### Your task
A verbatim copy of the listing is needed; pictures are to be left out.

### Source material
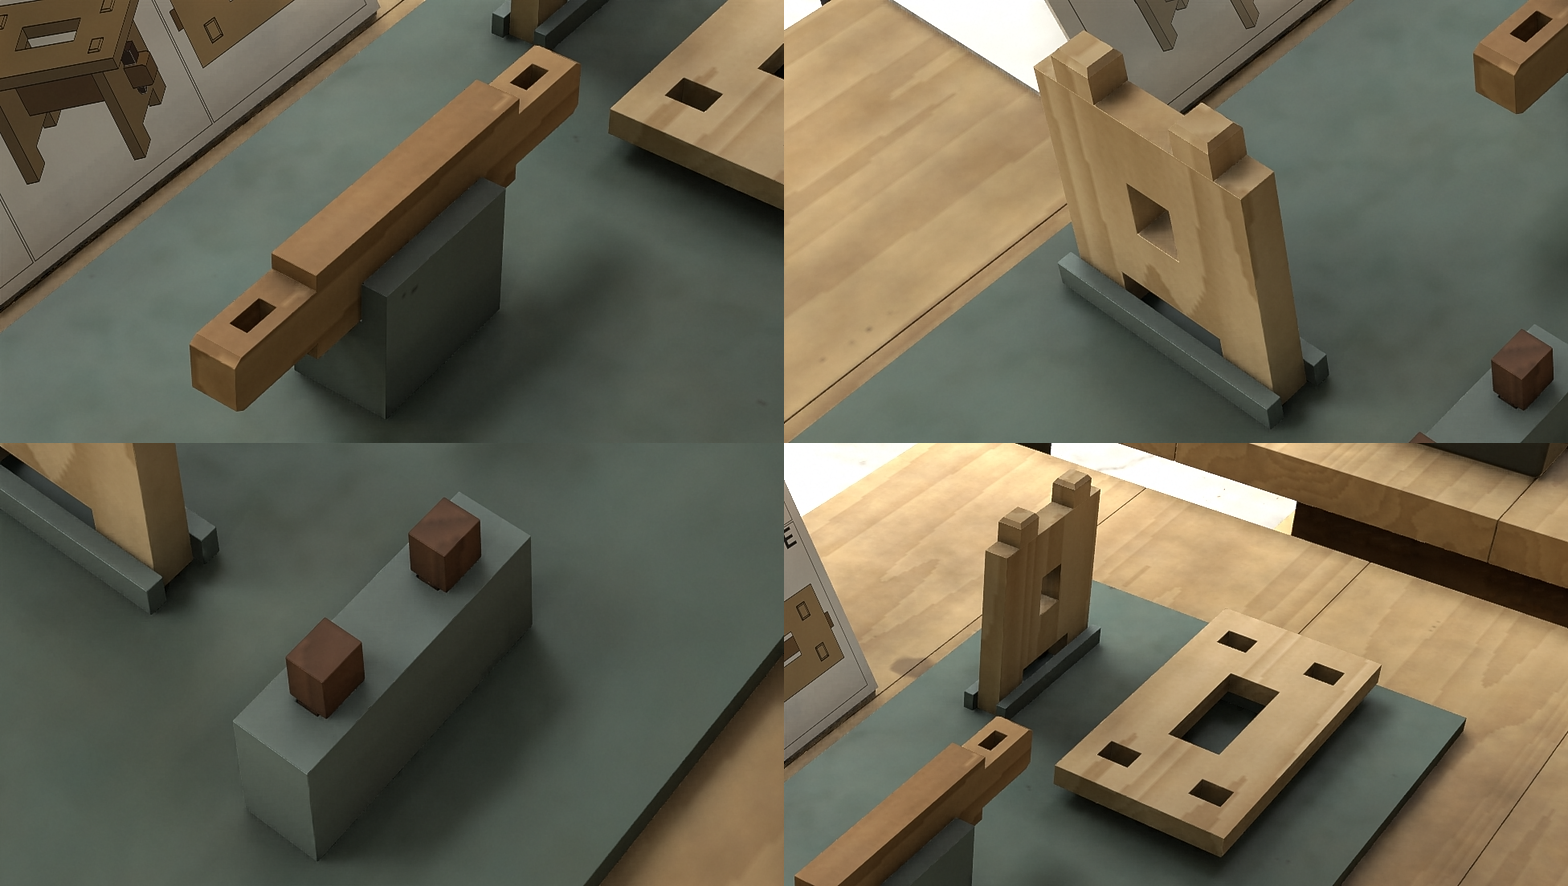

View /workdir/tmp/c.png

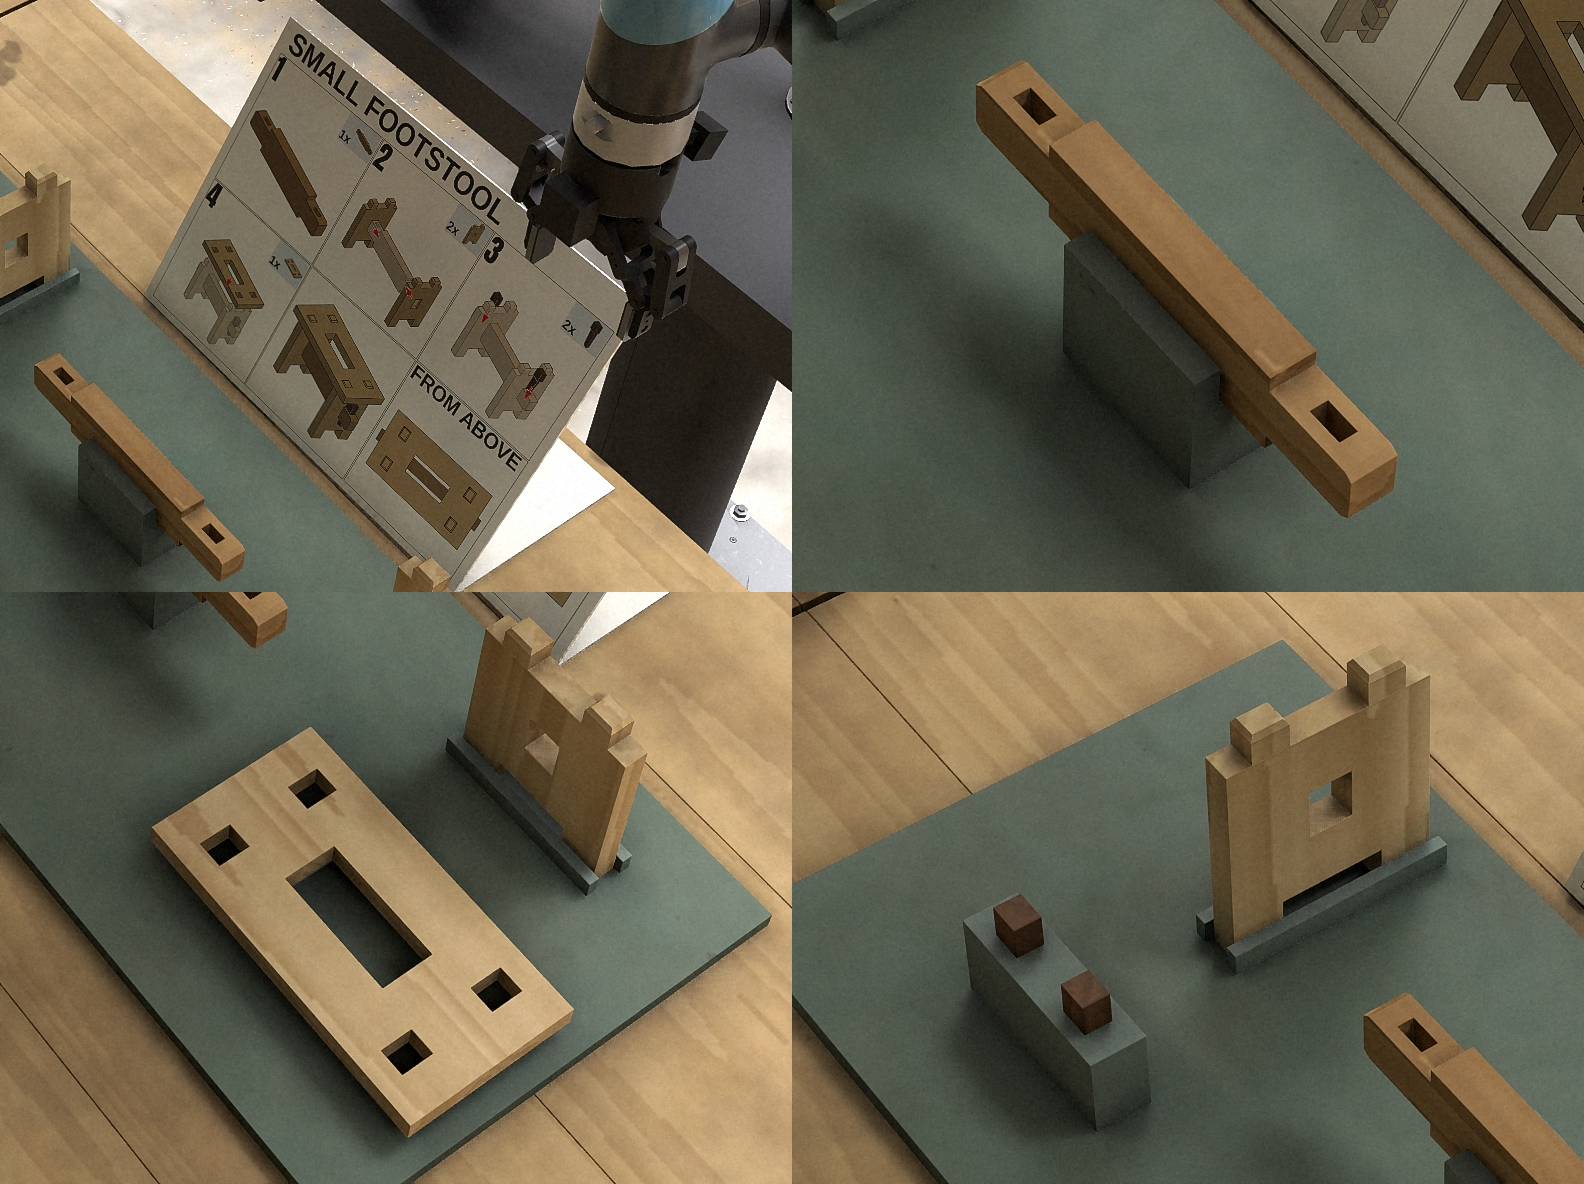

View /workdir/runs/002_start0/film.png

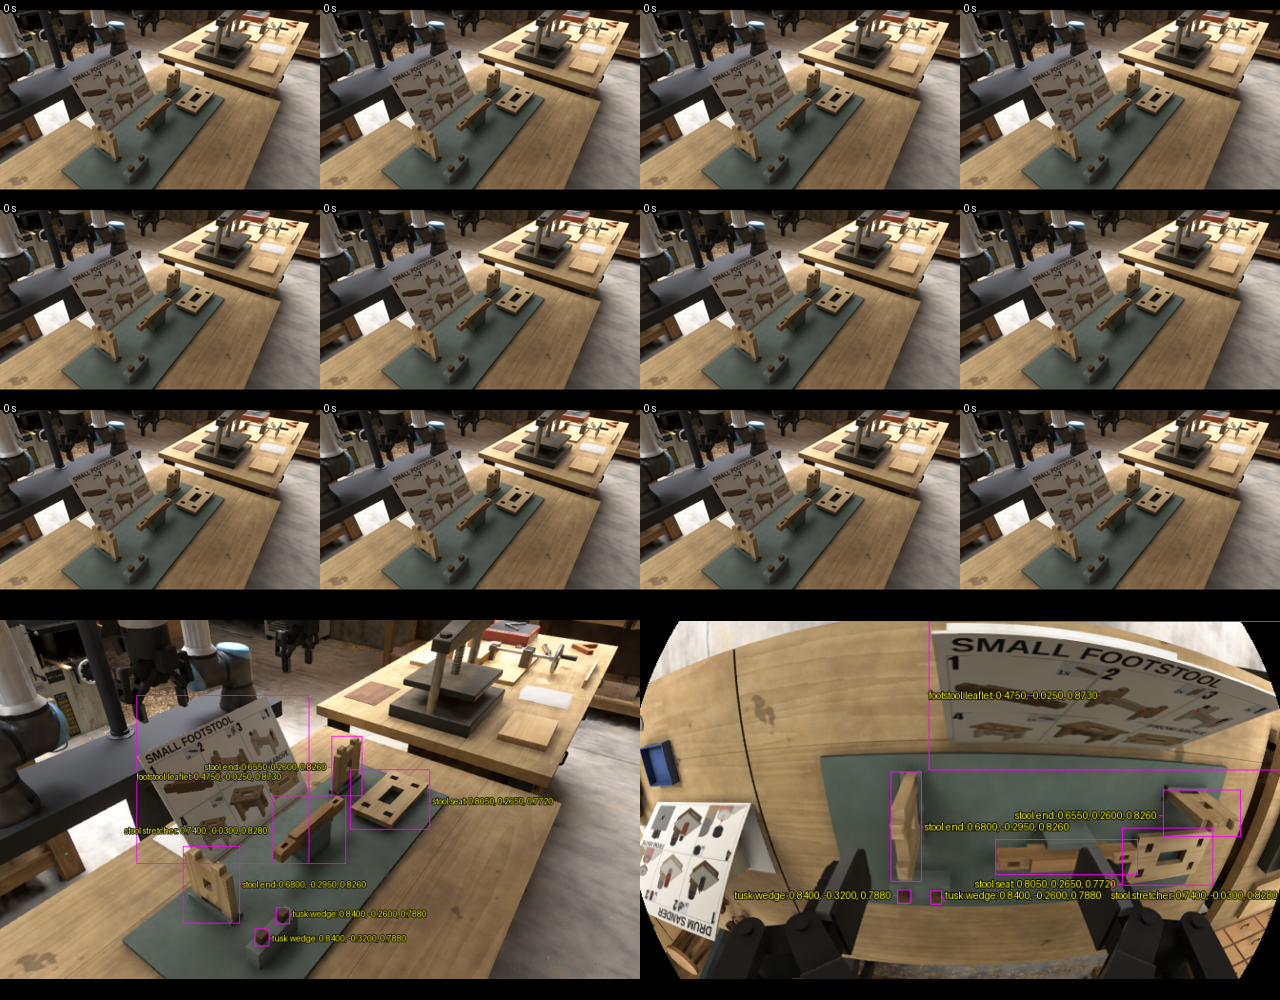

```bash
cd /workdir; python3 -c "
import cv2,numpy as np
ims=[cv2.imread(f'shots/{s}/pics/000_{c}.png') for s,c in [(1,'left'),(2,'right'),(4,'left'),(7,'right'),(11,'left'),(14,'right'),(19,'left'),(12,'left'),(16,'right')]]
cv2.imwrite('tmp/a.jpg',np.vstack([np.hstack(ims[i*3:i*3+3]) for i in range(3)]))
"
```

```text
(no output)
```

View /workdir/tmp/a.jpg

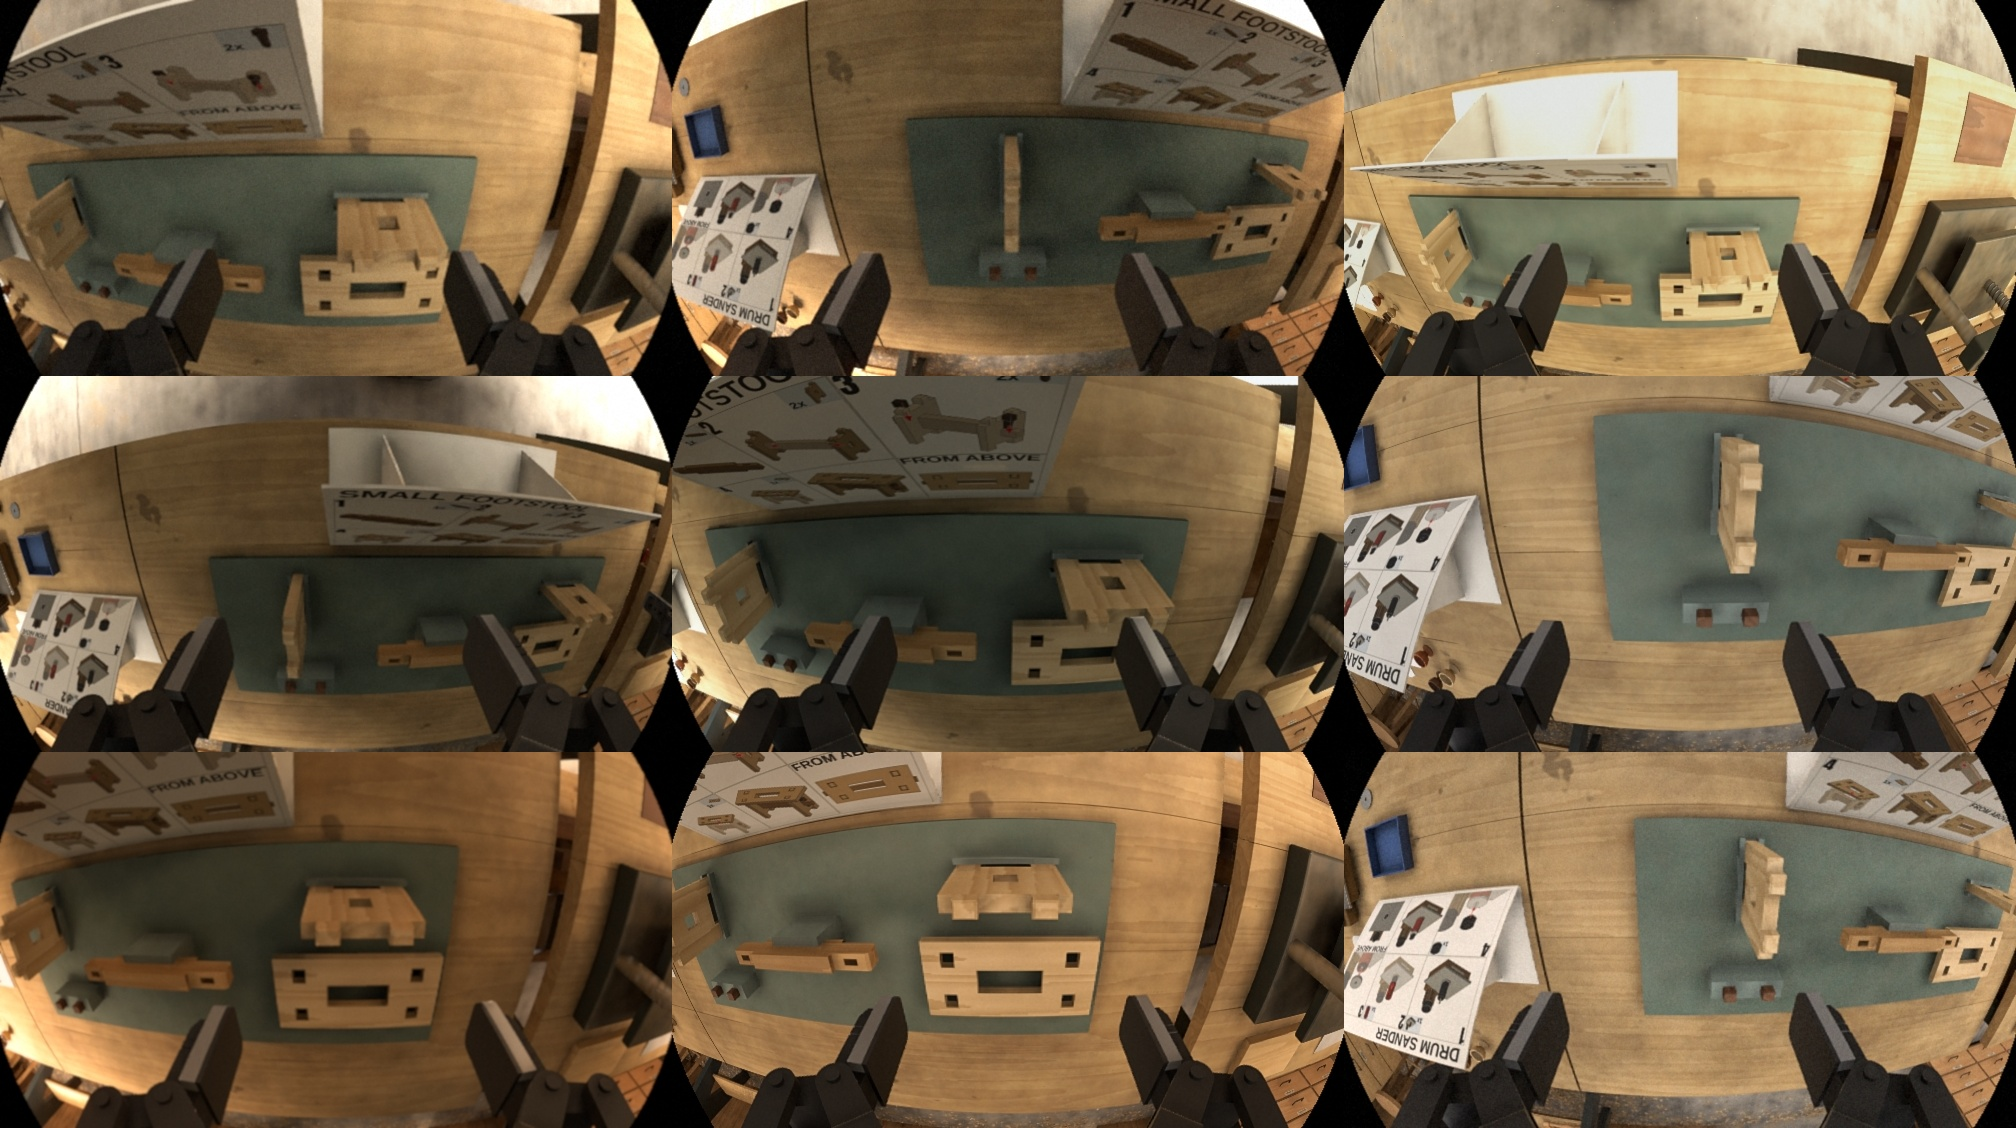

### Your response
View /workdir/tmp/c.png


View /workdir/runs/002_start0/film.png


```bash
cd /workdir; python3 -c "
import cv2,numpy as np
ims=[cv2.imread(f'shots/{s}/pics/000_{c}.png') for s,c in [(1,'left'),(2,'right'),(4,'left'),(7,'right'),(11,'left'),(14,'right'),(19,'left'),(12,'left'),(16,'right')]]
cv2.imwrite('tmp/a.jpg',np.vstack([np.hstack(ims[i*3:i*3+3]) for i in range(3)]))
"
```

```text
(no output)
```

View /workdir/tmp/a.jpg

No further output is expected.